Спутанные клочья грязной, коричневой шерсти опадали с их боков лохматыми лоскутами, обнажая белесые торсы чудовищ — теперь их покрывали ровные ряды крупной драконьей чешуи. Их кожа, взмокшая от холодного пота и едкой слизи, неприятно лоснилась и лихорадочно блестела, словно тонкая корочка на едва затянувшемся шраме.

Тела боевых мамонтов странно вытянулись в длину, их пропорции изменились до неузнаваемости. Вместо короткого поросячьего хвостика появились дубинообразные хвосты с острым навершием, морды стали гораздо длиннее, а челюсти — более мощными — бугристые узлы мышц густо покрывали теперь их массивные скулы.

Фалин с ужасом разглядывал все те кошмарные изменения, что произошли с так полюбившимися ему животными. Теперь ни какими коврижками его бы не заманили на спину такому чудовищу. Даже отсюда он сумел разглядеть их крупные зубы — они были примерно со стопу взрослого мужчины и остры, словно боевой клинок гнома-пехотинца. Длинные раздвоенные языки вываливались из их полуоткрытых пастей, на ногах красовались короткие, но мощные пальцы с длинными, и очень опасными на вид, черными когтями.

Благородные животные превратились в отвратительных и безобразных монстров полукровок.

По велению Ганиша цепи на передних ногах несколько ослабили.

Прошло два часа. Животные медленно приходили в себя, делая слабые попытки пошевелиться. Было видно, что даже слабейшее напряжение давалось им с великим трудом.

— На бойню кого ни будь отправили? Где бычья кровь? — кричал Ганиш.

Появился гном распорядитель.

— Все как вы велели, о благородный — сказал он, мелко вздрагивая и явно опасаясь подходить к мамонтам слишком близко — мы ждали лишь вашей команды.

— Тогда тащите быстрее.

— Как скажете, о великий — с глубоким поклоном, гном удалился.

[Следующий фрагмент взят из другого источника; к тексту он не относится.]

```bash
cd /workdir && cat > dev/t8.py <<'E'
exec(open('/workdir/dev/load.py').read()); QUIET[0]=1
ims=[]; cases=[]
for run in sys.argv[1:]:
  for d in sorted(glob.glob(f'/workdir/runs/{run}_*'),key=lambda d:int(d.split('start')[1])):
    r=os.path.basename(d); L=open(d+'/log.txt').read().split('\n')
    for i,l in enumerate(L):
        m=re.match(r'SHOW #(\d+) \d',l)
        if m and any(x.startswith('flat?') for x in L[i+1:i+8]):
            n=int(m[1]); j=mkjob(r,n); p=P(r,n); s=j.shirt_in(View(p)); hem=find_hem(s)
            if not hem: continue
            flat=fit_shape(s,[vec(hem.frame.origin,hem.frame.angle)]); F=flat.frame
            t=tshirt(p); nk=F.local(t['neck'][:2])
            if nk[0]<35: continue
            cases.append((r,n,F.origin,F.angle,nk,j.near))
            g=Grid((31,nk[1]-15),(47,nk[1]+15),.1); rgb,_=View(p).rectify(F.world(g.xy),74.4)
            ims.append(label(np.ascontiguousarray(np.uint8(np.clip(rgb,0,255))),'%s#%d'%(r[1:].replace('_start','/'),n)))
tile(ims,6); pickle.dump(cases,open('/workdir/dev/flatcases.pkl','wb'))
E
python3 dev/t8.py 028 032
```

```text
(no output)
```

В пещеру осторожно вкатывали телеги, на которых возвышались крутобокие котлы, до верху наполненные густой бычьей кровью. Гномы, облаченные в заляпанные передники, вооружались большими черпаками на длинных ручках. Ковши, с частотой поршней, идеально отлаженного механизма, принялись часто сновать туда и обратно — они сноровисто погружались в тягучую, бурую жидкость и опрокидывались в безвольно раскрытые зловонные пасти.

Мамонты понемногу приходили в себя и, словно пьяницы с жуткого похмелья, жадно ловили живительную влагу. Их поросячьи глазки загорелись ярче, жизнь потихоньку возвращалась в их отвратительные тела.

Внезапно, своды пещеры огласились истошным криком. Ганиш обернулся — он увидел, как один из мамонтов, очнувшийся раньше всех, рывком встал на ноги. Кажется, полукровка почти вдвое прибавил в росте — гранитной скалой, исполинской громадиной возвышался он над гномами, застывшими перед ним в смертельном ужасе.